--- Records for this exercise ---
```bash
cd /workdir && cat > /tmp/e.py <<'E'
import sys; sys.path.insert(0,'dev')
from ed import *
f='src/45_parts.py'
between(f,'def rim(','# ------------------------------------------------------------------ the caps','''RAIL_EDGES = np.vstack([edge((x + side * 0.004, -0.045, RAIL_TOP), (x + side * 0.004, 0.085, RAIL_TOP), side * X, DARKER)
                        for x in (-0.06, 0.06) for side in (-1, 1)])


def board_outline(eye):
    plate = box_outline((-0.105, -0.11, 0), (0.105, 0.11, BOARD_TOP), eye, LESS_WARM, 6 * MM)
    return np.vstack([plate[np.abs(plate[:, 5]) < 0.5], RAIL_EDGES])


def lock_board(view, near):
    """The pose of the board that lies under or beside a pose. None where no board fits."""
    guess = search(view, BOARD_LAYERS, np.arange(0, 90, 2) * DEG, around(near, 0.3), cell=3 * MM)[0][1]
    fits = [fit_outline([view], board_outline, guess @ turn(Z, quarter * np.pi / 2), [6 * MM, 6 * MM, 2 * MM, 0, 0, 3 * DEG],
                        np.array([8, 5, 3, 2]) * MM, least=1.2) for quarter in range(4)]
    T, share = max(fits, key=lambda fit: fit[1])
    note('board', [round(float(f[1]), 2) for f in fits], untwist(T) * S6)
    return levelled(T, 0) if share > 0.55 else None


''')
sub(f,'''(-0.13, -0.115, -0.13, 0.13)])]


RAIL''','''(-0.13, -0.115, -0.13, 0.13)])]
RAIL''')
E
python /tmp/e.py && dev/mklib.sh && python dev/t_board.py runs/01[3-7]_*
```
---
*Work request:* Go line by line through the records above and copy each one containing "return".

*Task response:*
    return np.vstack([plate[np.abs(plate[:, 5]) < 0.5], RAIL_EDGES])
    return levelled(T, 0) if share > 0.55 else None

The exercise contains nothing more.